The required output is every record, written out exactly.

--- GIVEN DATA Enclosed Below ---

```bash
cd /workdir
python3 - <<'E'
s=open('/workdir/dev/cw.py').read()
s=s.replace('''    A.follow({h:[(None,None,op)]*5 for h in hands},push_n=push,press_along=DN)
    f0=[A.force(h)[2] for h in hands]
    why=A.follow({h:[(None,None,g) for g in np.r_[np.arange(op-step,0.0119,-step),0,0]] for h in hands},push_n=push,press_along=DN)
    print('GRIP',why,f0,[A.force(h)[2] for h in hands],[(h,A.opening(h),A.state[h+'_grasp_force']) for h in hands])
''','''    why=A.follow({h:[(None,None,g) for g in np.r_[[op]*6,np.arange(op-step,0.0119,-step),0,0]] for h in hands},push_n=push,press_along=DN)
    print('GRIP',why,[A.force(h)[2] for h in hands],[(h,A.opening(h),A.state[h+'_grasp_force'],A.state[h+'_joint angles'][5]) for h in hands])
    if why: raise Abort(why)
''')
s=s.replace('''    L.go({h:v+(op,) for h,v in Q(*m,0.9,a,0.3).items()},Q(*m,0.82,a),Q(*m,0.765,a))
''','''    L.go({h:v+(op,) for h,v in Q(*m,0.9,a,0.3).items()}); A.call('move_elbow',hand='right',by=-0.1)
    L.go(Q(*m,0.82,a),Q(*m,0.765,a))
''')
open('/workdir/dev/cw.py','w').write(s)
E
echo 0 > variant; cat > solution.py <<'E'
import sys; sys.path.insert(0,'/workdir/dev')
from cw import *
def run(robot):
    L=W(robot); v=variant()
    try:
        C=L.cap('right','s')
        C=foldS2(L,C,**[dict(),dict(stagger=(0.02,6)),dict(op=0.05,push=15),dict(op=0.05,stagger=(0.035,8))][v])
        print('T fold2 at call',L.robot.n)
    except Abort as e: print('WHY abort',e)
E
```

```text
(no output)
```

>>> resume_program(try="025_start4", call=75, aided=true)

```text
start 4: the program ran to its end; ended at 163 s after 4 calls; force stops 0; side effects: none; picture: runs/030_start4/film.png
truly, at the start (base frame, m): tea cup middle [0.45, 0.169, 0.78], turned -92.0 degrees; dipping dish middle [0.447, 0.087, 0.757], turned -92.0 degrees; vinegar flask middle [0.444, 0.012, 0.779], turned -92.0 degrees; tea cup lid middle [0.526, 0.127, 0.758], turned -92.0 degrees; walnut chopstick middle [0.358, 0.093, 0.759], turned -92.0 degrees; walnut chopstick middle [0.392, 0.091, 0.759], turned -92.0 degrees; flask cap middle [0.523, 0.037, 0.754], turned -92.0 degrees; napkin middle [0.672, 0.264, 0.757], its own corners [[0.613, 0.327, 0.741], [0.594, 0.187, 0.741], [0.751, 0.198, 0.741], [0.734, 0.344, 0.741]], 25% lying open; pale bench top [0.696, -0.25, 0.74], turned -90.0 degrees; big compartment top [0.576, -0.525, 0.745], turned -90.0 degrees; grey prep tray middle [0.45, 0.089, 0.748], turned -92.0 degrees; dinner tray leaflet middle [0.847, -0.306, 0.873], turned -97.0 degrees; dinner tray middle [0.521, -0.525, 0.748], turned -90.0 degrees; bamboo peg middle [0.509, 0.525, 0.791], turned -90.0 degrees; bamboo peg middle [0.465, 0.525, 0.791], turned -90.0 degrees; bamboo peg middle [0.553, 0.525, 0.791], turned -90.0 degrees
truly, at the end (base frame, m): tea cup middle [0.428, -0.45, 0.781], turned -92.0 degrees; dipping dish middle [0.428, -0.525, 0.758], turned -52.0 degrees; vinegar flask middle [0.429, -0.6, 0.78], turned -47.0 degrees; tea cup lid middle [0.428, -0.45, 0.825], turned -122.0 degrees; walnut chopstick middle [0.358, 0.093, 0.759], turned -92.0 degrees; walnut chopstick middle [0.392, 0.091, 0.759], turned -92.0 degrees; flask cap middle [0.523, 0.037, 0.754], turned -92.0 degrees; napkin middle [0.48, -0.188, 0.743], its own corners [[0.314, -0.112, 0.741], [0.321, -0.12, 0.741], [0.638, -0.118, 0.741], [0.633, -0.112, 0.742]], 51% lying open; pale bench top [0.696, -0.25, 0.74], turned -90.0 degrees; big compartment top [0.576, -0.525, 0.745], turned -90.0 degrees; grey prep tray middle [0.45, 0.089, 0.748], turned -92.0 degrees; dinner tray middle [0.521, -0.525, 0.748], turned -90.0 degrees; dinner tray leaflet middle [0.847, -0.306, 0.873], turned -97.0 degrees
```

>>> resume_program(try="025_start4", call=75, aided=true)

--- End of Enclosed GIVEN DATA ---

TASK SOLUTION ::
```bash
cd /workdir
python3 - <<'E'
s=open('/workdir/dev/cw.py').read()
s=s.replace('''    A.follow({h:[(None,None,op)]*5 for h in hands},push_n=push,press_along=DN)
    f0=[A.force(h)[2] for h in hands]
    why=A.follow({h:[(None,None,g) for g in np.r_[np.arange(op-step,0.0119,-step),0,0]] for h in hands},push_n=push,press_along=DN)
    print('GRIP',why,f0,[A.force(h)[2] for h in hands],[(h,A.opening(h),A.state[h+'_grasp_force']) for h in hands])
''','''    why=A.follow({h:[(None,None,g) for g in np.r_[[op]*6,np.arange(op-step,0.0119,-step),0,0]] for h in hands},push_n=push,press_along=DN)
    print('GRIP',why,[A.force(h)[2] for h in hands],[(h,A.opening(h),A.state[h+'_grasp_force'],A.state[h+'_joint angles'][5]) for h in hands])
    if why: raise Abort(why)
''')
s=s.replace('''    L.go({h:v+(op,) for h,v in Q(*m,0.9,a,0.3).items()},Q(*m,0.82,a),Q(*m,0.765,a))
''','''    L.go({h:v+(op,) for h,v in Q(*m,0.9,a,0.3).items()}); A.call('move_elbow',hand='right',by=-0.1)
    L.go(Q(*m,0.82,a),Q(*m,0.765,a))
''')
open('/workdir/dev/cw.py','w').write(s)
E
echo 0 > variant; cat > solution.py <<'E'
import sys; sys.path.insert(0,'/workdir/dev')
from cw import *
def run(robot):
    L=W(robot); v=variant()
    try:
        C=L.cap('right','s')
        C=foldS2(L,C,**[dict(),dict(stagger=(0.02,6)),dict(op=0.05,push=15),dict(op=0.05,stagger=(0.035,8))][v])
        print('T fold2 at call',L.robot.n)
    except Abort as e: print('WHY abort',e)
E
```

```text
(no output)
```

>>> resume_program(try="025_start4", call=75, aided=true)

```text
start 4: the program ran to its end; ended at 163 s after 4 calls; force stops 0; side effects: none; picture: runs/030_start4/film.png
truly, at the start (base frame, m): tea cup middle [0.45, 0.169, 0.78], turned -92.0 degrees; dipping dish middle [0.447, 0.087, 0.757], turned -92.0 degrees; vinegar flask middle [0.444, 0.012, 0.779], turned -92.0 degrees; tea cup lid middle [0.526, 0.127, 0.758], turned -92.0 degrees; walnut chopstick middle [0.358, 0.093, 0.759], turned -92.0 degrees; walnut chopstick middle [0.392, 0.091, 0.759], turned -92.0 degrees; flask cap middle [0.523, 0.037, 0.754], turned -92.0 degrees; napkin middle [0.672, 0.264, 0.757], its own corners [[0.613, 0.327, 0.741], [0.594, 0.187, 0.741], [0.751, 0.198, 0.741], [0.734, 0.344, 0.741]], 25% lying open; pale bench top [0.696, -0.25, 0.74], turned -90.0 degrees; big compartment top [0.576, -0.525, 0.745], turned -90.0 degrees; grey prep tray middle [0.45, 0.089, 0.748], turned -92.0 degrees; dinner tray leaflet middle [0.847, -0.306, 0.873], turned -97.0 degrees; dinner tray middle [0.521, -0.525, 0.748], turned -90.0 degrees; bamboo peg middle [0.509, 0.525, 0.791], turned -90.0 degrees; bamboo peg middle [0.465, 0.525, 0.791], turned -90.0 degrees; bamboo peg middle [0.553, 0.525, 0.791], turned -90.0 degrees
truly, at the end (base frame, m): tea cup middle [0.428, -0.45, 0.781], turned -92.0 degrees; dipping dish middle [0.428, -0.525, 0.758], turned -52.0 degrees; vinegar flask middle [0.429, -0.6, 0.78], turned -47.0 degrees; tea cup lid middle [0.428, -0.45, 0.825], turned -122.0 degrees; walnut chopstick middle [0.358, 0.093, 0.759], turned -92.0 degrees; walnut chopstick middle [0.392, 0.091, 0.759], turned -92.0 degrees; flask cap middle [0.523, 0.037, 0.754], turned -92.0 degrees; napkin middle [0.48, -0.188, 0.743], its own corners [[0.314, -0.112, 0.741], [0.321, -0.12, 0.741], [0.638, -0.118, 0.741], [0.633, -0.112, 0.742]], 51% lying open; pale bench top [0.696, -0.25, 0.74], turned -90.0 degrees; big compartment top [0.576, -0.525, 0.745], turned -90.0 degrees; grey prep tray middle [0.45, 0.089, 0.748], turned -92.0 degrees; dinner tray middle [0.521, -0.525, 0.748], turned -90.0 degrees; dinner tray leaflet middle [0.847, -0.306, 0.873], turned -97.0 degrees
```

>>> resume_program(try="025_start4", call=75, aided=true)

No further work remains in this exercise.